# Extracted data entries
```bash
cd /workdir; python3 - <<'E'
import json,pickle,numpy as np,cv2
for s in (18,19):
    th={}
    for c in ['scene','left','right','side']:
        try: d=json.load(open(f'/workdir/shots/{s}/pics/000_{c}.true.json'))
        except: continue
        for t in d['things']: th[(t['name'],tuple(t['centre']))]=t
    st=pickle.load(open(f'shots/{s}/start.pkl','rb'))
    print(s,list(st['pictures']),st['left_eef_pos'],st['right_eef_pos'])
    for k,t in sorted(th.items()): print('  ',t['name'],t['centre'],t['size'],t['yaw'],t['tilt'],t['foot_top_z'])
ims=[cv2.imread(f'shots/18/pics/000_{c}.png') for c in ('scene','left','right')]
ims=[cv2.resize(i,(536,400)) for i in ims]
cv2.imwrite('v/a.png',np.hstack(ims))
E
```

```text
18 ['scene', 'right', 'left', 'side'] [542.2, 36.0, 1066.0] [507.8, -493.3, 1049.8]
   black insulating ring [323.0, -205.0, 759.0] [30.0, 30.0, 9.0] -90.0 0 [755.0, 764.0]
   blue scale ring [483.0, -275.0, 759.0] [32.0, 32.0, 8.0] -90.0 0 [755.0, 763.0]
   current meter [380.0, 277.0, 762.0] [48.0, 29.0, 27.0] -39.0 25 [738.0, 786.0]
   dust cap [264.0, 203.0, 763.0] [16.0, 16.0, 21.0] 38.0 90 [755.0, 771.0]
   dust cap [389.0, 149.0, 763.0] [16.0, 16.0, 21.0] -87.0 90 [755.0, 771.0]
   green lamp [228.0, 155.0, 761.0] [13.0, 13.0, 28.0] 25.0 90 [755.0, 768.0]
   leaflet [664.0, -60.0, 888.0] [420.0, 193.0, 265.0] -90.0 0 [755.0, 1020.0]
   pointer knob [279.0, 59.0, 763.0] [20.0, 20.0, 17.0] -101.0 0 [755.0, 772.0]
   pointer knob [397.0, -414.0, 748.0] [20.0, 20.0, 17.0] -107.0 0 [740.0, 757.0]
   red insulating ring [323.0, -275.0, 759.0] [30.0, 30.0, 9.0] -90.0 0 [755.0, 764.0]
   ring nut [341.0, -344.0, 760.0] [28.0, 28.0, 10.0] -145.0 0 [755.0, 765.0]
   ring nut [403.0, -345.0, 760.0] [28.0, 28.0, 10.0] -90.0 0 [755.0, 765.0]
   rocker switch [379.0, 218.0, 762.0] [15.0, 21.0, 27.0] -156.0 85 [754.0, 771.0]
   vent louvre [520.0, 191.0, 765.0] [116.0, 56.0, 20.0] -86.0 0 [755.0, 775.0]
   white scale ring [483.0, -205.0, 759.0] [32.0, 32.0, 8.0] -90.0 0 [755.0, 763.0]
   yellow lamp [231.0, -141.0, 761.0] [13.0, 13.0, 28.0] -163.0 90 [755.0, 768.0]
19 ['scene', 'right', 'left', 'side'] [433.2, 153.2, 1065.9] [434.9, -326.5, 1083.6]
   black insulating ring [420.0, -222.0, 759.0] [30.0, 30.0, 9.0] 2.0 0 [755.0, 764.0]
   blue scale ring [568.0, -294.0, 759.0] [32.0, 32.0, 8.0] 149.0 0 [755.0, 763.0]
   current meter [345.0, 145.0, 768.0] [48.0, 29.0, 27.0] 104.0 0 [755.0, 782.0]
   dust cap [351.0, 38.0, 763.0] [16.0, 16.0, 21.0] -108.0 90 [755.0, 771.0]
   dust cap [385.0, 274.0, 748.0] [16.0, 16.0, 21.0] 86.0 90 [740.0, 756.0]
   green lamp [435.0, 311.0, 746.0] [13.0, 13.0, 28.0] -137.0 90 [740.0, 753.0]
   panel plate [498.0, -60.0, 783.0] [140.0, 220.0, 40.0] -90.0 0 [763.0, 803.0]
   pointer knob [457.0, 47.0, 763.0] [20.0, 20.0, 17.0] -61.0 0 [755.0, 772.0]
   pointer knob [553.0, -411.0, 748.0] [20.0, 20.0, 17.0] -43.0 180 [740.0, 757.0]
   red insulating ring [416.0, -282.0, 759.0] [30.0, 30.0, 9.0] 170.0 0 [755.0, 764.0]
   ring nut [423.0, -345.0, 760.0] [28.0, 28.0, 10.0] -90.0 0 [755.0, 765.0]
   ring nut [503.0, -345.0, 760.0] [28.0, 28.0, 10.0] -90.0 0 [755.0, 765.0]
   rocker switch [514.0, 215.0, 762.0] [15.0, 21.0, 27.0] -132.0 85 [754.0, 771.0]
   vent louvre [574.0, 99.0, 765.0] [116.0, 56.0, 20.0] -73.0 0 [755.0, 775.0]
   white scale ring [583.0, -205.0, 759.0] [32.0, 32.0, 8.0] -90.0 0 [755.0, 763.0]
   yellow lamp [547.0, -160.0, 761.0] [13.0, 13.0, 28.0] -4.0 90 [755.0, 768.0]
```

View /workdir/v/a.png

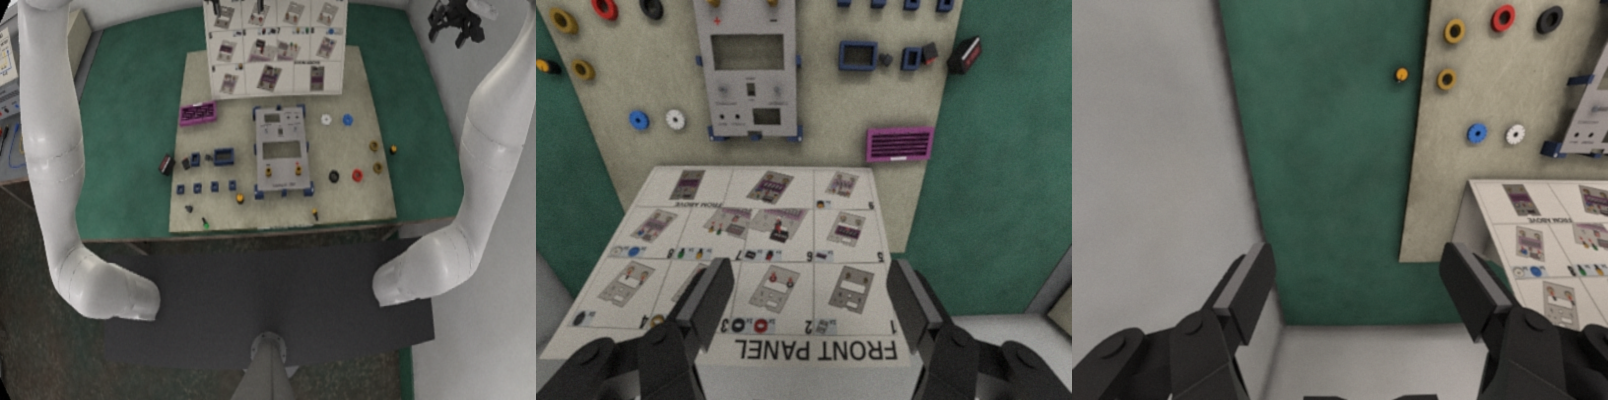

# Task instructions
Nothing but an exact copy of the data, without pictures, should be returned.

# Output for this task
```bash
cd /workdir; python3 - <<'E'
import json,pickle,numpy as np,cv2
for s in (18,19):
    th={}
    for c in ['scene','left','right','side']:
        try: d=json.load(open(f'/workdir/shots/{s}/pics/000_{c}.true.json'))
        except: continue
        for t in d['things']: th[(t['name'],tuple(t['centre']))]=t
    st=pickle.load(open(f'shots/{s}/start.pkl','rb'))
    print(s,list(st['pictures']),st['left_eef_pos'],st['right_eef_pos'])
    for k,t in sorted(th.items()): print('  ',t['name'],t['centre'],t['size'],t['yaw'],t['tilt'],t['foot_top_z'])
ims=[cv2.imread(f'shots/18/pics/000_{c}.png') for c in ('scene','left','right')]
ims=[cv2.resize(i,(536,400)) for i in ims]
cv2.imwrite('v/a.png',np.hstack(ims))
E
```

```text
18 ['scene', 'right', 'left', 'side'] [542.2, 36.0, 1066.0] [507.8, -493.3, 1049.8]
   black insulating ring [323.0, -205.0, 759.0] [30.0, 30.0, 9.0] -90.0 0 [755.0, 764.0]
   blue scale ring [483.0, -275.0, 759.0] [32.0, 32.0, 8.0] -90.0 0 [755.0, 763.0]
   current meter [380.0, 277.0, 762.0] [48.0, 29.0, 27.0] -39.0 25 [738.0, 786.0]
   dust cap [264.0, 203.0, 763.0] [16.0, 16.0, 21.0] 38.0 90 [755.0, 771.0]
   dust cap [389.0, 149.0, 763.0] [16.0, 16.0, 21.0] -87.0 90 [755.0, 771.0]
   green lamp [228.0, 155.0, 761.0] [13.0, 13.0, 28.0] 25.0 90 [755.0, 768.0]
   leaflet [664.0, -60.0, 888.0] [420.0, 193.0, 265.0] -90.0 0 [755.0, 1020.0]
   pointer knob [279.0, 59.0, 763.0] [20.0, 20.0, 17.0] -101.0 0 [755.0, 772.0]
   pointer knob [397.0, -414.0, 748.0] [20.0, 20.0, 17.0] -107.0 0 [740.0, 757.0]
   red insulating ring [323.0, -275.0, 759.0] [30.0, 30.0, 9.0] -90.0 0 [755.0, 764.0]
   ring nut [341.0, -344.0, 760.0] [28.0, 28.0, 10.0] -145.0 0 [755.0, 765.0]
   ring nut [403.0, -345.0, 760.0] [28.0, 28.0, 10.0] -90.0 0 [755.0, 765.0]
   rocker switch [379.0, 218.0, 762.0] [15.0, 21.0, 27.0] -156.0 85 [754.0, 771.0]
   vent louvre [520.0, 191.0, 765.0] [116.0, 56.0, 20.0] -86.0 0 [755.0, 775.0]
   white scale ring [483.0, -205.0, 759.0] [32.0, 32.0, 8.0] -90.0 0 [755.0, 763.0]
   yellow lamp [231.0, -141.0, 761.0] [13.0, 13.0, 28.0] -163.0 90 [755.0, 768.0]
19 ['scene', 'right', 'left', 'side'] [433.2, 153.2, 1065.9] [434.9, -326.5, 1083.6]
   black insulating ring [420.0, -222.0, 759.0] [30.0, 30.0, 9.0] 2.0 0 [755.0, 764.0]
   blue scale ring [568.0, -294.0, 759.0] [32.0, 32.0, 8.0] 149.0 0 [755.0, 763.0]
   current meter [345.0, 145.0, 768.0] [48.0, 29.0, 27.0] 104.0 0 [755.0, 782.0]
   dust cap [351.0, 38.0, 763.0] [16.0, 16.0, 21.0] -108.0 90 [755.0, 771.0]
   dust cap [385.0, 274.0, 748.0] [16.0, 16.0, 21.0] 86.0 90 [740.0, 756.0]
   green lamp [435.0, 311.0, 746.0] [13.0, 13.0, 28.0] -137.0 90 [740.0, 753.0]
   panel plate [498.0, -60.0, 783.0] [140.0, 220.0, 40.0] -90.0 0 [763.0, 803.0]
   pointer knob [457.0, 47.0, 763.0] [20.0, 20.0, 17.0] -61.0 0 [755.0, 772.0]
   pointer knob [553.0, -411.0, 748.0] [20.0, 20.0, 17.0] -43.0 180 [740.0, 757.0]
   red insulating ring [416.0, -282.0, 759.0] [30.0, 30.0, 9.0] 170.0 0 [755.0, 764.0]
   ring nut [423.0, -345.0, 760.0] [28.0, 28.0, 10.0] -90.0 0 [755.0, 765.0]
   ring nut [503.0, -345.0, 760.0] [28.0, 28.0, 10.0] -90.0 0 [755.0, 765.0]
   rocker switch [514.0, 215.0, 762.0] [15.0, 21.0, 27.0] -132.0 85 [754.0, 771.0]
   vent louvre [574.0, 99.0, 765.0] [116.0, 56.0, 20.0] -73.0 0 [755.0, 775.0]
   white scale ring [583.0, -205.0, 759.0] [32.0, 32.0, 8.0] -90.0 0 [755.0, 763.0]
   yellow lamp [547.0, -160.0, 761.0] [13.0, 13.0, 28.0] -4.0 90 [755.0, 768.0]
```

View /workdir/v/a.png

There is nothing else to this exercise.